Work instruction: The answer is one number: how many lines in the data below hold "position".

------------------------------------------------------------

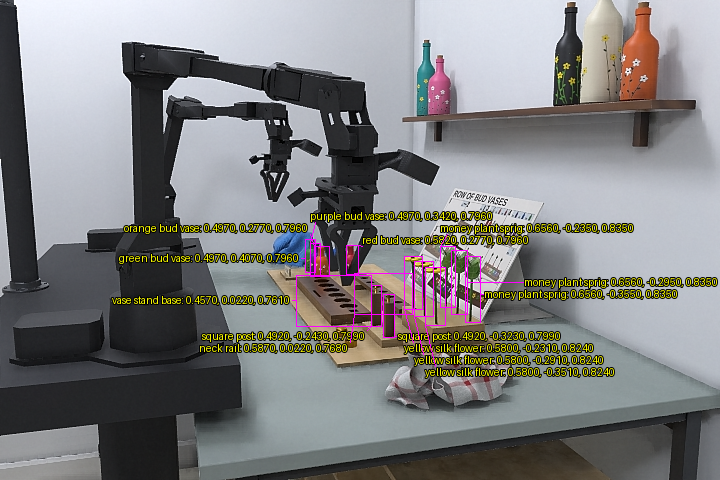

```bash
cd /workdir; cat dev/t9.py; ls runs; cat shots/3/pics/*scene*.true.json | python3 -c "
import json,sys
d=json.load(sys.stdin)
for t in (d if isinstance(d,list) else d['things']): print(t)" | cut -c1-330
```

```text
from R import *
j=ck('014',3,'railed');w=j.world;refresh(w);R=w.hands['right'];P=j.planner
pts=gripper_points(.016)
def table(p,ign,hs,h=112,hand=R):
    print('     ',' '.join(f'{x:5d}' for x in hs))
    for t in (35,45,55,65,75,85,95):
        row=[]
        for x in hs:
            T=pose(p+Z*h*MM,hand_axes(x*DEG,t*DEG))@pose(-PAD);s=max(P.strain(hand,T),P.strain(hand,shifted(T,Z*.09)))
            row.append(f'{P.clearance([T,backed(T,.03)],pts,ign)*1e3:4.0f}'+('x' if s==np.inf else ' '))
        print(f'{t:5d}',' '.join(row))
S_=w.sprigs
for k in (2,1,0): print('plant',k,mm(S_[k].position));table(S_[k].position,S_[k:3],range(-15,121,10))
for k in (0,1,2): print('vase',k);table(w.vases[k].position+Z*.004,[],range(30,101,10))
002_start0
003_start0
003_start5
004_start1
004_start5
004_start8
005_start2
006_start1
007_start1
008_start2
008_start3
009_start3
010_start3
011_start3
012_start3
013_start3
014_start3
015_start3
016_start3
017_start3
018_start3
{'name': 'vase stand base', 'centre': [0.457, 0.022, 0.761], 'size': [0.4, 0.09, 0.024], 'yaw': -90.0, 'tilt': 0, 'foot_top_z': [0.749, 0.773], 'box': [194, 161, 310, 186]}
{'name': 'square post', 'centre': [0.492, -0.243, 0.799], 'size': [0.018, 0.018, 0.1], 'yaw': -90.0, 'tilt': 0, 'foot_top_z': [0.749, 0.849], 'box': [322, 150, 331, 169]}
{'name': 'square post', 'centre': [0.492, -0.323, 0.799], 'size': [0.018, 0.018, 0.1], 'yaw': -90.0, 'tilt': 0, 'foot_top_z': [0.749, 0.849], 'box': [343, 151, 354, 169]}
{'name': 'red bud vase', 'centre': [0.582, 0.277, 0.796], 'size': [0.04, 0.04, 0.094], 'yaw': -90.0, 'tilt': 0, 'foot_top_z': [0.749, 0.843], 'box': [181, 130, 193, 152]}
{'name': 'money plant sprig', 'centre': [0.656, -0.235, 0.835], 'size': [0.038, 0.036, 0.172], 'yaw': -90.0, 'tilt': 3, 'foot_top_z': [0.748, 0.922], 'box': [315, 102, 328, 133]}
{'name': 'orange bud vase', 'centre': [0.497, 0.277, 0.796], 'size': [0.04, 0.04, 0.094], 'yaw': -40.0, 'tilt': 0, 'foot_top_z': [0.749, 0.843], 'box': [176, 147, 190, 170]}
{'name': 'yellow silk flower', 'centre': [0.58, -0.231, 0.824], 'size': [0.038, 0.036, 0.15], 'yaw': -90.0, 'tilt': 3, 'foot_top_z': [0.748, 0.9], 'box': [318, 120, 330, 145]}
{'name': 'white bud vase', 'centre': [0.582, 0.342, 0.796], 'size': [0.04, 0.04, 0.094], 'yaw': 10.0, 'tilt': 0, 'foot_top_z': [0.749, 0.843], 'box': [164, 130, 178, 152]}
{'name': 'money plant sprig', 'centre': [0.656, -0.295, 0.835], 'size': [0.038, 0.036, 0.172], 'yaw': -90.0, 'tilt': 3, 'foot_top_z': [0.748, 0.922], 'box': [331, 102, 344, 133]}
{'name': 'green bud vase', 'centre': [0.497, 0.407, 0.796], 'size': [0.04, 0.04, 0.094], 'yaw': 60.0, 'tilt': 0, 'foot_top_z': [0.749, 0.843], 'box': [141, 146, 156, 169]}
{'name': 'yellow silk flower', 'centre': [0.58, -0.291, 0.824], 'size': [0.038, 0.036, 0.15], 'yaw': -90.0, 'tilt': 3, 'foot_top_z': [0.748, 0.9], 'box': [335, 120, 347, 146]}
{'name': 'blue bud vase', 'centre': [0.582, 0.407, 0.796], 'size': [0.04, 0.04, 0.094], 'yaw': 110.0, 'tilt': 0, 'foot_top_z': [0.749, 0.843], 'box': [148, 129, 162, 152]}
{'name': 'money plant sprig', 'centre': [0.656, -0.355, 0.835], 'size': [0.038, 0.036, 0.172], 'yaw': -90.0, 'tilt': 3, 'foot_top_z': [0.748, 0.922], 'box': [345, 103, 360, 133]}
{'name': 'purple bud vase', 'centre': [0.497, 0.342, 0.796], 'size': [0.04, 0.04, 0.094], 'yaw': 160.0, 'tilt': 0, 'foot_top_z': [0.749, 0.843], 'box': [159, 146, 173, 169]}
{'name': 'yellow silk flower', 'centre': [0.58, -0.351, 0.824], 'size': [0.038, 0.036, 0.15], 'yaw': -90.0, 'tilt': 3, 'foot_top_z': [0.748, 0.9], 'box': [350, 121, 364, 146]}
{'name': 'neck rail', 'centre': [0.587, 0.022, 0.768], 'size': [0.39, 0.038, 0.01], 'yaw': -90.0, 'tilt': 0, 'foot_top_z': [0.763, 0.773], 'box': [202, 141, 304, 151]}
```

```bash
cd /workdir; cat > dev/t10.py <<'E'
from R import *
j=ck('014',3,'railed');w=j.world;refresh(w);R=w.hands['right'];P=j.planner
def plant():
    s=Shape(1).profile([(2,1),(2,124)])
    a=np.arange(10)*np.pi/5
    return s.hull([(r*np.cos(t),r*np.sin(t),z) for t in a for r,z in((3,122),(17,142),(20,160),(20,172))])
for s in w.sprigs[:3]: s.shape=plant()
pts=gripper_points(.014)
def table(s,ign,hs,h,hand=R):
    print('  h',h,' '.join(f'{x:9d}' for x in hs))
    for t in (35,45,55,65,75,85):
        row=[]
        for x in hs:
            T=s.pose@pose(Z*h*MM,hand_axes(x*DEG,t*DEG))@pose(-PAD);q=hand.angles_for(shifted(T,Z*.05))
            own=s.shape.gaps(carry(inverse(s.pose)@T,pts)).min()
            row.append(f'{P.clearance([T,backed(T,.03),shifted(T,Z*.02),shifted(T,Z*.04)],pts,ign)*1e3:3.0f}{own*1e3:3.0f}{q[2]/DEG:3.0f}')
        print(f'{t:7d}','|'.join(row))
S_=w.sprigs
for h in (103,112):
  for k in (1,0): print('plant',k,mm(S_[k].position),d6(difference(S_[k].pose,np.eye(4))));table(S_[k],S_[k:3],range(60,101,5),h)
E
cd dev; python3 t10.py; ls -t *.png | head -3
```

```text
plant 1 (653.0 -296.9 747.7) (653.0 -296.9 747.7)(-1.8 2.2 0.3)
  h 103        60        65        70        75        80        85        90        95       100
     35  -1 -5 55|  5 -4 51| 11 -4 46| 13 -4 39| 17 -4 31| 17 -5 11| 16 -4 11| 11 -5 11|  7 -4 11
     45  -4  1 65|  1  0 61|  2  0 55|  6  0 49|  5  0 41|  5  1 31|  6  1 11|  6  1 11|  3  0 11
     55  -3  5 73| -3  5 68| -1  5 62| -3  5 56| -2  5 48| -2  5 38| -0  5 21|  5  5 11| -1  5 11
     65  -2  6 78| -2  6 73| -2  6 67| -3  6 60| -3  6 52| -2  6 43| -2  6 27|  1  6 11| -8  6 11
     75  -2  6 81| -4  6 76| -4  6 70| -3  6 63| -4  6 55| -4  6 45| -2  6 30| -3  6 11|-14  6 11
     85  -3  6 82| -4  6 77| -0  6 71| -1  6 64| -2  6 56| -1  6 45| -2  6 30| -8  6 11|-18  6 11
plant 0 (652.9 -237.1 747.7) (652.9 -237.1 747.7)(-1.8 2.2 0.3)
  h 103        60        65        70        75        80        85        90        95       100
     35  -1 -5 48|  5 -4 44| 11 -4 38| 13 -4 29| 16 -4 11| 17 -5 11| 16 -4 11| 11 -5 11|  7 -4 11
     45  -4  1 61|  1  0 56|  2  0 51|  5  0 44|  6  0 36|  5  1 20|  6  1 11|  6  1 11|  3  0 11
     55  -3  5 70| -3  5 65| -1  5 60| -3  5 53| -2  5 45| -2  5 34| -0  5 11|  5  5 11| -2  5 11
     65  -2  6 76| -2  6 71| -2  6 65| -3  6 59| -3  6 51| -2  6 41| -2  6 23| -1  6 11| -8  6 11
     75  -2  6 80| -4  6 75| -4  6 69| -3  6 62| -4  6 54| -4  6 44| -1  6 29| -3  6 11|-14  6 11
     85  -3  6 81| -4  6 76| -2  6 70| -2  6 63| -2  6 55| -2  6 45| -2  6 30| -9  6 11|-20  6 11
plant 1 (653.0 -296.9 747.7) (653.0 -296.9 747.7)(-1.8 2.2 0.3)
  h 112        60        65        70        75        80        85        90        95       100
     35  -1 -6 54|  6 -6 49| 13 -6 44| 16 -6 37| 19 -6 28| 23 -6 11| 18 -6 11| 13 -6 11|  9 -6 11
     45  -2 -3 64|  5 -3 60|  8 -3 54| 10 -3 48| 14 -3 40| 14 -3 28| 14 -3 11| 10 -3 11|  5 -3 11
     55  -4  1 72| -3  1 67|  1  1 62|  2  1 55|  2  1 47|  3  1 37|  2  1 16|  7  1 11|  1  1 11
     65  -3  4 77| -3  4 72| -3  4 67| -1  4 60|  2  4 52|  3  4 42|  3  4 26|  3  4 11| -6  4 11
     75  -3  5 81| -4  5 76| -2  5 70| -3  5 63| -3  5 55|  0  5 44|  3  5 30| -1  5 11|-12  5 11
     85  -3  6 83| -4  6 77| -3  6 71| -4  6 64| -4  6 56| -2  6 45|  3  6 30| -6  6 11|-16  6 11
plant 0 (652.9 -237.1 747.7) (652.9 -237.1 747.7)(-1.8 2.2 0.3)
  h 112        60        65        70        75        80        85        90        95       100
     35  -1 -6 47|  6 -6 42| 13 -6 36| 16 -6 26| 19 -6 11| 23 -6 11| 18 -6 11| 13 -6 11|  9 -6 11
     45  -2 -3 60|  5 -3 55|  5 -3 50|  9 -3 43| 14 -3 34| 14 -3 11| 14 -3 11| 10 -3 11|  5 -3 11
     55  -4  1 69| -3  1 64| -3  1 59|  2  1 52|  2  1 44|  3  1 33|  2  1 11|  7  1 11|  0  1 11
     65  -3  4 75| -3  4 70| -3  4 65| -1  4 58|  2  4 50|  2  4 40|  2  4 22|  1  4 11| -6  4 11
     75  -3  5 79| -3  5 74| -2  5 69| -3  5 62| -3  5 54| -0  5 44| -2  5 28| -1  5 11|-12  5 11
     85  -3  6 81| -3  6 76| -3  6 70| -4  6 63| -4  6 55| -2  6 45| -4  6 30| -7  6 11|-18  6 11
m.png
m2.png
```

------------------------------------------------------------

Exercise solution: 3